Experts call for safe reopening of U.S. elementary schools

“Primary schools are essential” and every effort should be made to reopen them full-time in the fall, according to a July 29, 2020 article in the New England Journal of Medicine co-authored by Marc Lipsitch of Harvard T.H. Chan School of Public Health. Doing so safely will require reducing or eliminating community transmission of COVID-19 while ramping up testing and surveillance, according to the article.

The authors—Lipsitch, professor of epidemiology and director of the Center for Communicable Disease Dynamics; Meira Levinson of the Harvard Graduate School of Education; and Muge Cevik of Scotland’s University of St.

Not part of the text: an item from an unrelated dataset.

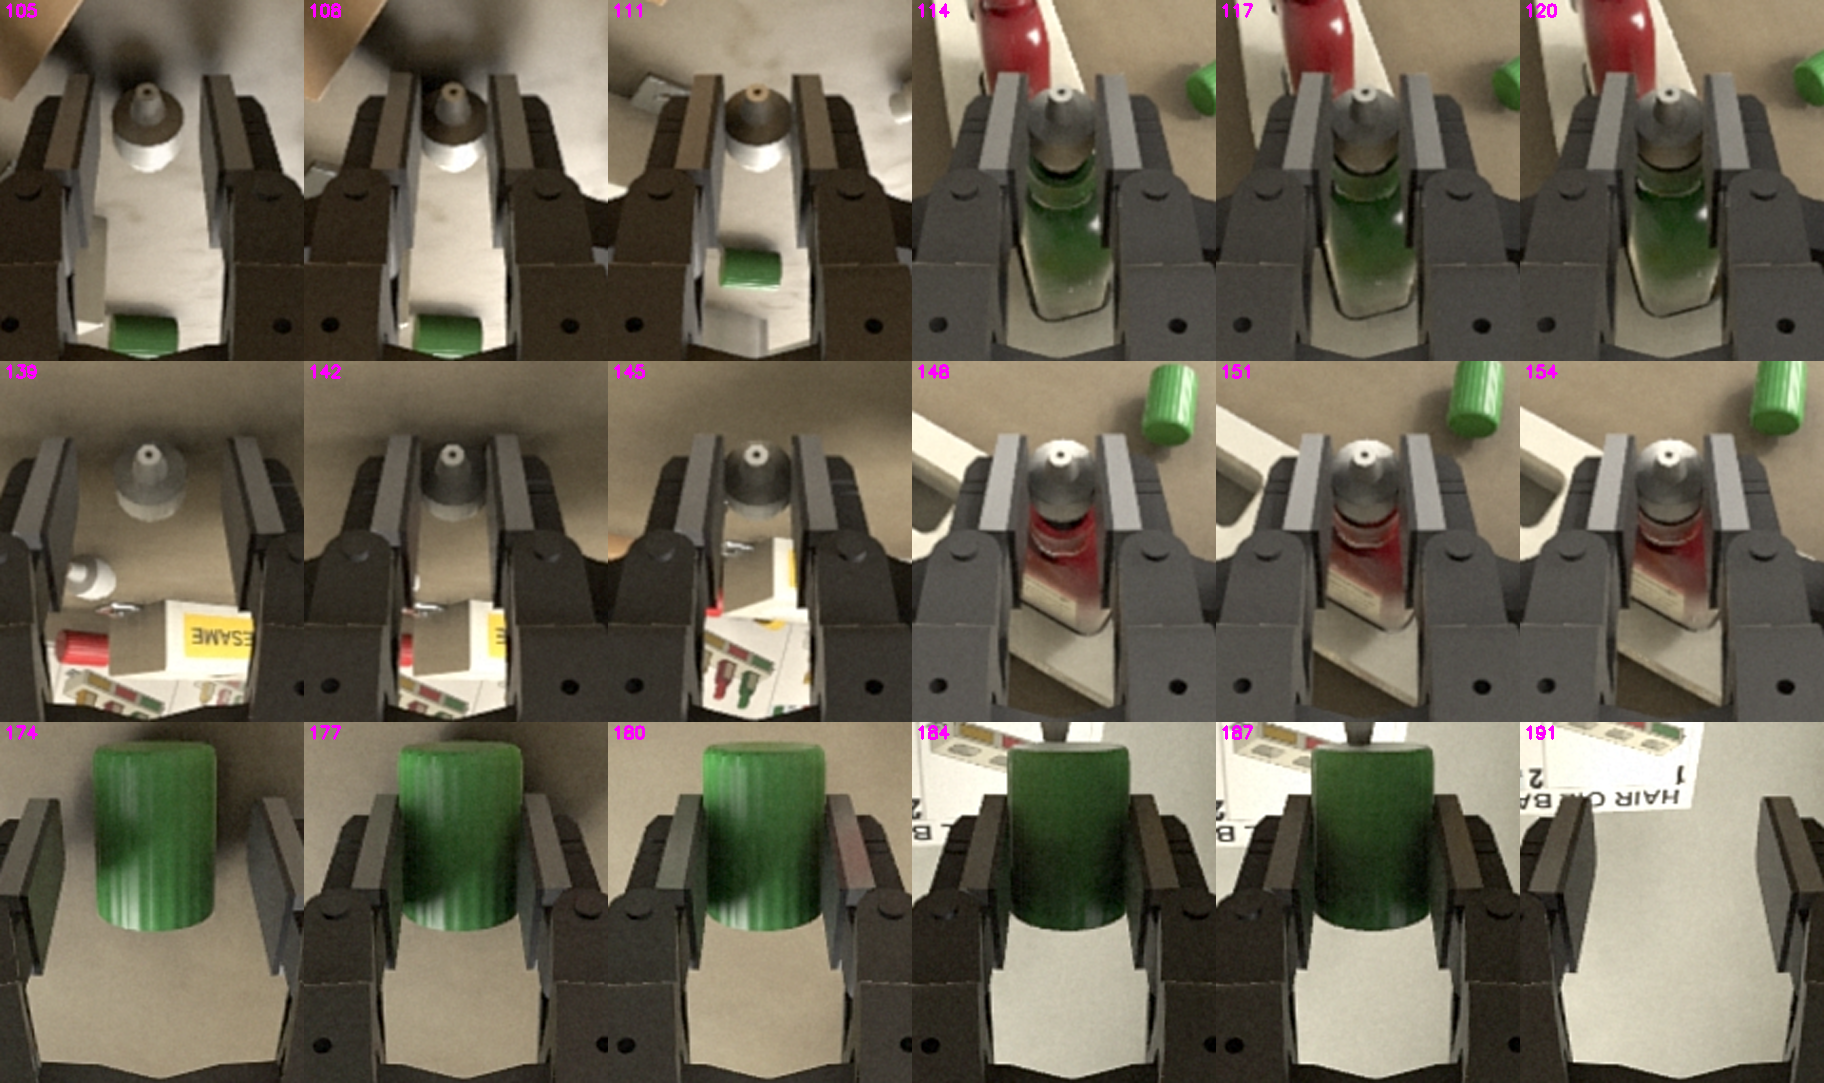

Andrews—cited evidence from several other countries, including Denmark, Belgium, Austria, and Singapore, that have successfully reopened schools amid low transmission rates, typically using strict social distancing rules.

They recommended that any U.S. region with moderate, high, or increasing levels of community transmission “should do everything possible to lower transmission,” including closing nonessential indoor spaces such as retail establishments, movie theaters, and bars, and requiring universal mask wearing. “If such measures were adopted now, transmission in many states could probably be reduced to safe levels for mid-September or early-October school reopenings,” they wrote.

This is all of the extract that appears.